Container handling services: Foreign firms may also invest in container handling services but cannot own more than 50 percent of a firm providing these services.
Inland waterway and rail freight transportation services: Foreign firms can invest in rail freight and the transportation of goods via inland waterways. However, their ownership of a firm in these sectors is capped at 49 percent.
Road transport services: Foreign firms can invest in road transport services under the following conditions:
- A foreign firm’s capital contribution cannot be more than 51 percent of the company’s chartered capital; and
- The firm cannot employ foreign drivers.
Air transport services: Restrictions on investment in air transport services are outlined in Decree 89/2019/ND-CP. These restrictions are as follows:
- Foreign firms cannot own more than 34 percent of an air transportation company;
- The largest shareholder must be a Vietnamese national or a Vietnamese legal entity;
- If a Vietnamese legal entity is the majority shareholder, a foreign investor or investors cannot own more than 29 percent; and
- No more than one-third of the company’s executive-level roles can be performed by a foreign worker.
European Vietnam Free Trade Agreement regulations
Whereas the regulations outlined above provide the baseline regulations for investing in Vietnam’s logistics sector, several free trade agreements have clauses that provide greater access for member states. The European Vietnam Free Trade Agreement (EVFTA) is one such agreement and its schedule of commitments for Vietnam opens maritime transport service for greater investment from EU forms.
EU member states are permitted to invest in marine transportation services and to operate a fleet of ships flying the Vietnamese flag in much the same way as is outlined above–only a third of sailors on board a Vietnamese-flagged ship can be non-Vietnamese and the captain or first mate must be a Vietnamese citizen. However, under the EVFTA member states can own up to 70 percent of a marine transport services company.
ASEAN Framework Agreement on Services regulations
Possibly the most liberal of Vietnam’s free trade agreements with respect to logistics services is the ASEAN Framework Agreement on Services (AFAS). This agreement opens up the logistics sector to greater foreign investment making it easier for firms to establish a regional presence and facilitating greater supply chain integration.

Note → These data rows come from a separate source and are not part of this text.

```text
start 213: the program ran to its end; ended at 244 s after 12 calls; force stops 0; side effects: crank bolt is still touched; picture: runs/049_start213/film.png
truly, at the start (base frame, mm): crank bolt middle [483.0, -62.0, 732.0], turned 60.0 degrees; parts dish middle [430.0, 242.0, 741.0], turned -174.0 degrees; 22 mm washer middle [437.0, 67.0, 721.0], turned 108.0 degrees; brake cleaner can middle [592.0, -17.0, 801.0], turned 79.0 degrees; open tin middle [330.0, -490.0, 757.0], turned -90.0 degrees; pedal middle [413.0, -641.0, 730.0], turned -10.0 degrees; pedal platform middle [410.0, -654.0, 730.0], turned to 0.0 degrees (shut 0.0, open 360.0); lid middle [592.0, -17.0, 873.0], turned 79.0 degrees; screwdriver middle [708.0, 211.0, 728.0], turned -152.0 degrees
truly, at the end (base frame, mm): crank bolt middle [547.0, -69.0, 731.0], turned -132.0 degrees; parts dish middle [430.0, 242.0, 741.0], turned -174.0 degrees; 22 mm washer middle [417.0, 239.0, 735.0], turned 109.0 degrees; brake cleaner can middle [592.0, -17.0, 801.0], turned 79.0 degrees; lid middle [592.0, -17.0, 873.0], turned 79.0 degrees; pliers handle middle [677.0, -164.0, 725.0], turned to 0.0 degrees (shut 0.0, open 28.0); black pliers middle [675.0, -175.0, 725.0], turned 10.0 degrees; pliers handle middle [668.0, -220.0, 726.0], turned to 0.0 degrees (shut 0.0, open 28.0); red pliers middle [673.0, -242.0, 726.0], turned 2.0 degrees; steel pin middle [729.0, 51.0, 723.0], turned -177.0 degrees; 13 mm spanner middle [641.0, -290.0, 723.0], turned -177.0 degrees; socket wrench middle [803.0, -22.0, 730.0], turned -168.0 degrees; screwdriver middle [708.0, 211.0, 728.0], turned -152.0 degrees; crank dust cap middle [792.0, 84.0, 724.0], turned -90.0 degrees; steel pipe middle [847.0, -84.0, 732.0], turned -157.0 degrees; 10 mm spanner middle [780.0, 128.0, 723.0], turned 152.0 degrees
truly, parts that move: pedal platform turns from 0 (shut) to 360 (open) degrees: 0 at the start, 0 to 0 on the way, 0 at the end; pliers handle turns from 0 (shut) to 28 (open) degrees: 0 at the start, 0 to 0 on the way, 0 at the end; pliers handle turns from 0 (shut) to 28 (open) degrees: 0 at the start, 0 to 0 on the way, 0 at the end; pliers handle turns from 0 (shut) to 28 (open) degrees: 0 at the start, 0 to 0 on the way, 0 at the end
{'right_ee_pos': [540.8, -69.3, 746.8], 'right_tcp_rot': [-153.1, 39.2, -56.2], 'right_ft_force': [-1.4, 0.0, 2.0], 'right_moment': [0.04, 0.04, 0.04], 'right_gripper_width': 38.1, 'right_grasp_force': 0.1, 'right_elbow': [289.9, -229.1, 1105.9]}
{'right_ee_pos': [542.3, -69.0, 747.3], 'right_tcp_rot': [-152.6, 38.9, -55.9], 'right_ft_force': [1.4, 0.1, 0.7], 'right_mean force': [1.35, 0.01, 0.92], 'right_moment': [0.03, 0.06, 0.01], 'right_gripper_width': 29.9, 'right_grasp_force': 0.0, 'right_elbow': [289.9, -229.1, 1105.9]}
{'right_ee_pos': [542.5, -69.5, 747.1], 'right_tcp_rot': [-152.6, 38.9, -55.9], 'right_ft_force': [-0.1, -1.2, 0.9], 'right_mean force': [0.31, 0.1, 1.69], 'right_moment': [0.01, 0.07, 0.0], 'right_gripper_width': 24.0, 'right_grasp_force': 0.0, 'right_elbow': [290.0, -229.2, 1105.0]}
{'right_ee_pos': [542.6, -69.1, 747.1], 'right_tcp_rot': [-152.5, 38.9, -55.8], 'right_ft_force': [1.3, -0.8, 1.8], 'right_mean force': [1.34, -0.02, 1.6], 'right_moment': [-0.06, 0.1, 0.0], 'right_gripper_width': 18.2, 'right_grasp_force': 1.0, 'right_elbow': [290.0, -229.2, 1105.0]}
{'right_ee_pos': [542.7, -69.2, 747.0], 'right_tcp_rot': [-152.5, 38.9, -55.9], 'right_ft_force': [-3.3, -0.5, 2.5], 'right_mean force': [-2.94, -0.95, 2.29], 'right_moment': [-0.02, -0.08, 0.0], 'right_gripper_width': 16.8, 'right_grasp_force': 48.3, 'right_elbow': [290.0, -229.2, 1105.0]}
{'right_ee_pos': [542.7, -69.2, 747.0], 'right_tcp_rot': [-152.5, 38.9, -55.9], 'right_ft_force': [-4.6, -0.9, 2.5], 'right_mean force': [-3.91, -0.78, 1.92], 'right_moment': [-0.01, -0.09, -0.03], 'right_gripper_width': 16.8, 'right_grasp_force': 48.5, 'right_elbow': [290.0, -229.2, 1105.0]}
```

In the tenth package of commitments under the AFAS Vietnam has agreed to the following limitations on foreign ownership:
Inland waterway transport services: ASEAN member states that are a part of the AFAS can invest in firms carrying out the transportation of goods via inland waterways in Vietnam. They are permitted to own up to 51 percent of a joint venture as opposed to 49 percent under WTO rules.
Rail transport services: ASEAN member states that are signatories to the AFAS are also eligible for a higher cap on foreign ownership with respect to rail transport services. Parties to the agreement can own up to 70 percent of a joint venture with a Vietnamese firm in a rail transport service business.
Road transport services: AFAS members can invest in road transport services as part of joint venture agreements with Vietnamese firms. All of the firm’s drivers must still be Vietnamese, however, a foreign firm can own up to 70 percent of the company as opposed to 51 percent under WTO commitments.
Vietnam’s logistics sector moving forward
Vietnam’s logistics sector is full of opportunities for foreign firms and these opportunities are only getting better as a slew of free trade agreements slowly opens Vietnam’s logistics sector to even more foreign investment.
That said, navigating Vietnam’s free trade agreements and subsequently accurately assessing opportunities in Vietnam’s logistics market can be tricky. In this respect, firms looking for boots-on-the-ground assistance should reach out to the business advisory experts at Dezan Shira and Associates.
Vietnam Briefing is published by Asia Briefing, a subsidiary of Dezan Shira & Associates. We produce material for foreign investors throughout Eurasia, including ASEAN, China, India, Indonesia, Russia & the Silk Road. For editorial matters please contact us here and for a complimentary subscription to our products, please click here.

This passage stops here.